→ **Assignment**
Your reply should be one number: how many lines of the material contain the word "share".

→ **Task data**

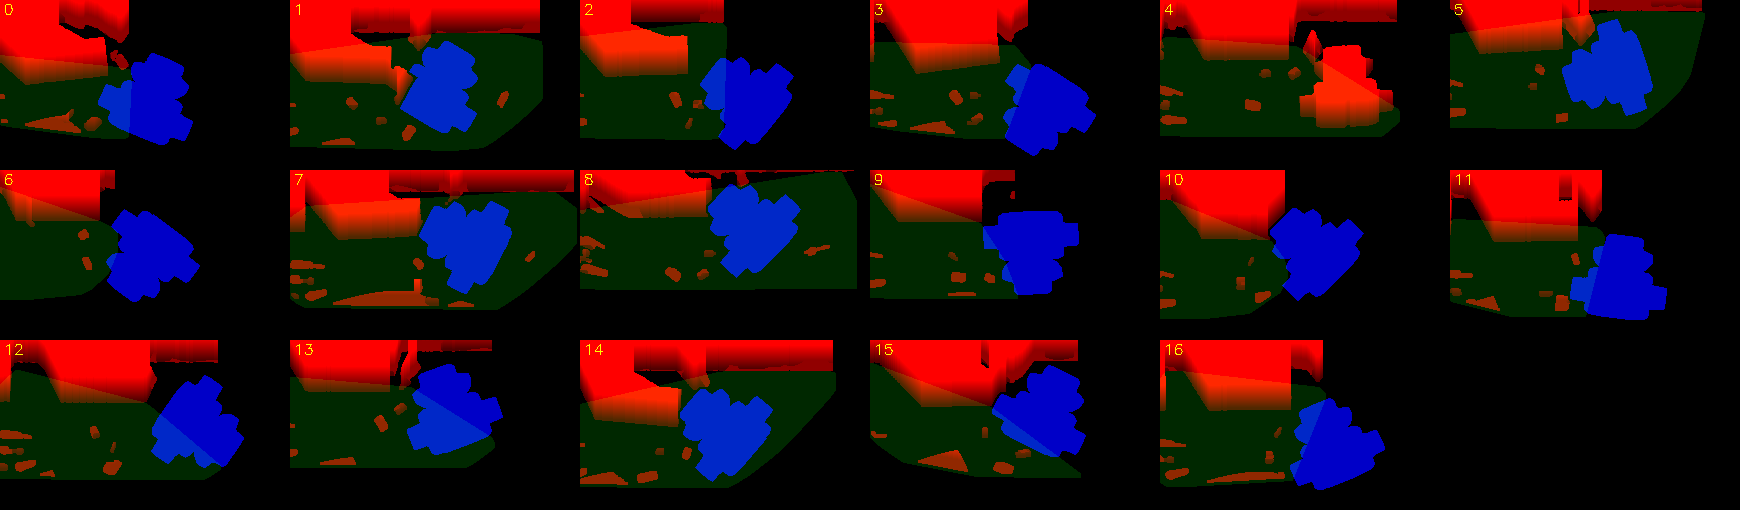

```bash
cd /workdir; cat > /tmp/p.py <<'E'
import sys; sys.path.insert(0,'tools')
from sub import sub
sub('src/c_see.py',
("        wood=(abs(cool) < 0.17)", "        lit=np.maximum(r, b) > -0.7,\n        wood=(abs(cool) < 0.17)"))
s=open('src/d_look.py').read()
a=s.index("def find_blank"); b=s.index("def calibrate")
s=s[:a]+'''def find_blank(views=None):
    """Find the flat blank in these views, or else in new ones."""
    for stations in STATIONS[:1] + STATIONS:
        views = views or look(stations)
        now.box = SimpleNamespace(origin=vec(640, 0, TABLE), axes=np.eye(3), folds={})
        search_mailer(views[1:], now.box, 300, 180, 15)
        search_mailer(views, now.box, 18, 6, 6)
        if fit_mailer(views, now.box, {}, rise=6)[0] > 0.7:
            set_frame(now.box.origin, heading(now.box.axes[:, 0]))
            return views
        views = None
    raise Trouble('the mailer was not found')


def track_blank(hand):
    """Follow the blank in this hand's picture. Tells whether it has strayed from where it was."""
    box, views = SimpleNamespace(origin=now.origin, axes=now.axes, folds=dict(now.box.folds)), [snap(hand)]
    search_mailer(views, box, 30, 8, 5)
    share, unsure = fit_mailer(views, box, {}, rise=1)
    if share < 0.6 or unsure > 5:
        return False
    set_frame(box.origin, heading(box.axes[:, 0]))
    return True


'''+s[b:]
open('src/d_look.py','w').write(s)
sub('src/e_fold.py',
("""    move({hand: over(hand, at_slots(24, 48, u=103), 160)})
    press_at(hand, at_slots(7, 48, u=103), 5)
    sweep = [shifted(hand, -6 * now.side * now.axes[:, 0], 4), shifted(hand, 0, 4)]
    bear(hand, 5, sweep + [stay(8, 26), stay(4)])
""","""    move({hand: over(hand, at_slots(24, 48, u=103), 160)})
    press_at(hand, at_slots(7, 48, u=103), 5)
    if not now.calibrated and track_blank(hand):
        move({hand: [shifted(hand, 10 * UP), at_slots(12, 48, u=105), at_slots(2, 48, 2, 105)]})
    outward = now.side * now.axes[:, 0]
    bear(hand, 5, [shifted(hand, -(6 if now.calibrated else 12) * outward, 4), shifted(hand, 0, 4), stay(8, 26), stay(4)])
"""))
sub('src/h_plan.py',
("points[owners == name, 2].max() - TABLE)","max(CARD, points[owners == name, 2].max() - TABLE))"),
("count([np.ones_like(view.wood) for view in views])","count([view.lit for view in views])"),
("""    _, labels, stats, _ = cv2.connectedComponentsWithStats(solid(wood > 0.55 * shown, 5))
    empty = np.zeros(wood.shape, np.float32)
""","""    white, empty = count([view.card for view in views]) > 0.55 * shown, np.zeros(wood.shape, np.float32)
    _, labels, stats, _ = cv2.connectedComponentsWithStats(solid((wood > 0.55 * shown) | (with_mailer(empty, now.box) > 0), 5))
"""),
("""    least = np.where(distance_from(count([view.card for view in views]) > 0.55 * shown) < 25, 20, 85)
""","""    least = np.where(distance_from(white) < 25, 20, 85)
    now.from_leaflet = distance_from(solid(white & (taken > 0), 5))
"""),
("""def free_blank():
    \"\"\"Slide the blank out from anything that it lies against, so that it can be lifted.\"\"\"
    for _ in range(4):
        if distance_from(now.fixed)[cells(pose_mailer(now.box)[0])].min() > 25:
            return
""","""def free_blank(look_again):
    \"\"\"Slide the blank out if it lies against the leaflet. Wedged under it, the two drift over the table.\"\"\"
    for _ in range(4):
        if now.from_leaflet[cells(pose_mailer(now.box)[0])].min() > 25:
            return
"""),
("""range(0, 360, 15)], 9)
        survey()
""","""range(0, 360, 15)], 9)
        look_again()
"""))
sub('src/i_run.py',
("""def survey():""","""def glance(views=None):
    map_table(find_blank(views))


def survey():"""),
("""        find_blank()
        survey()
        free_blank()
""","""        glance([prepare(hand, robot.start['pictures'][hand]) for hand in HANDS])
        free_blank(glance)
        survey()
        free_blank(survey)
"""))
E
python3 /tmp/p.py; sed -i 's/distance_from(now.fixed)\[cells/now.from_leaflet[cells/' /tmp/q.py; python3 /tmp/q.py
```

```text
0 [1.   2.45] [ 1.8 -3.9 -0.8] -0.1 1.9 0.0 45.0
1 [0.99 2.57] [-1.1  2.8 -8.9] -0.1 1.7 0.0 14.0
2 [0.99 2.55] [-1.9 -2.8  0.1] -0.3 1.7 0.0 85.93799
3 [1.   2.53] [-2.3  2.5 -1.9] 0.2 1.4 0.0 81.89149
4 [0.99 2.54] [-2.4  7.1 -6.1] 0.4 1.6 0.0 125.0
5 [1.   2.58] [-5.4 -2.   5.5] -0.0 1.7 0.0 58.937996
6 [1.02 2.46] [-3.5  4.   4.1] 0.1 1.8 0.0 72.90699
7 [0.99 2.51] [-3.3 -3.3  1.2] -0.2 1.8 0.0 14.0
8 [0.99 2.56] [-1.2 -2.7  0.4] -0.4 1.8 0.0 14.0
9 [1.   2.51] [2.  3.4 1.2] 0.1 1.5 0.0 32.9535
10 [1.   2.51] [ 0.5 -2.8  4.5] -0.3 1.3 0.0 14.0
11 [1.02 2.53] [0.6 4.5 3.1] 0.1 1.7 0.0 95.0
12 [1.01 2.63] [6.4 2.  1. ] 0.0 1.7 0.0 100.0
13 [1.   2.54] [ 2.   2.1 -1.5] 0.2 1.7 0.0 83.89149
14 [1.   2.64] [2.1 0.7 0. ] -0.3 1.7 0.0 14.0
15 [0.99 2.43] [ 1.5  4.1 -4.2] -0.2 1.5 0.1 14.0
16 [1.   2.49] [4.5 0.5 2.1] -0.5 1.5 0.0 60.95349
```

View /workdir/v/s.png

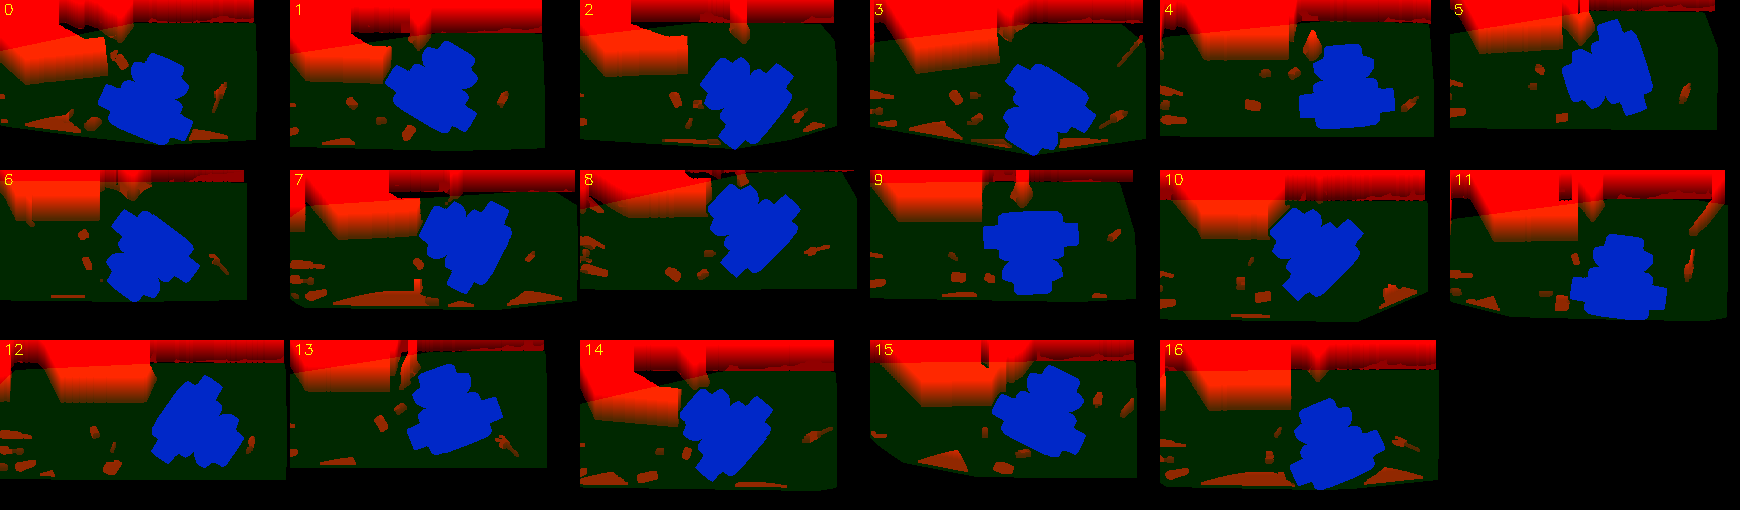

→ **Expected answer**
2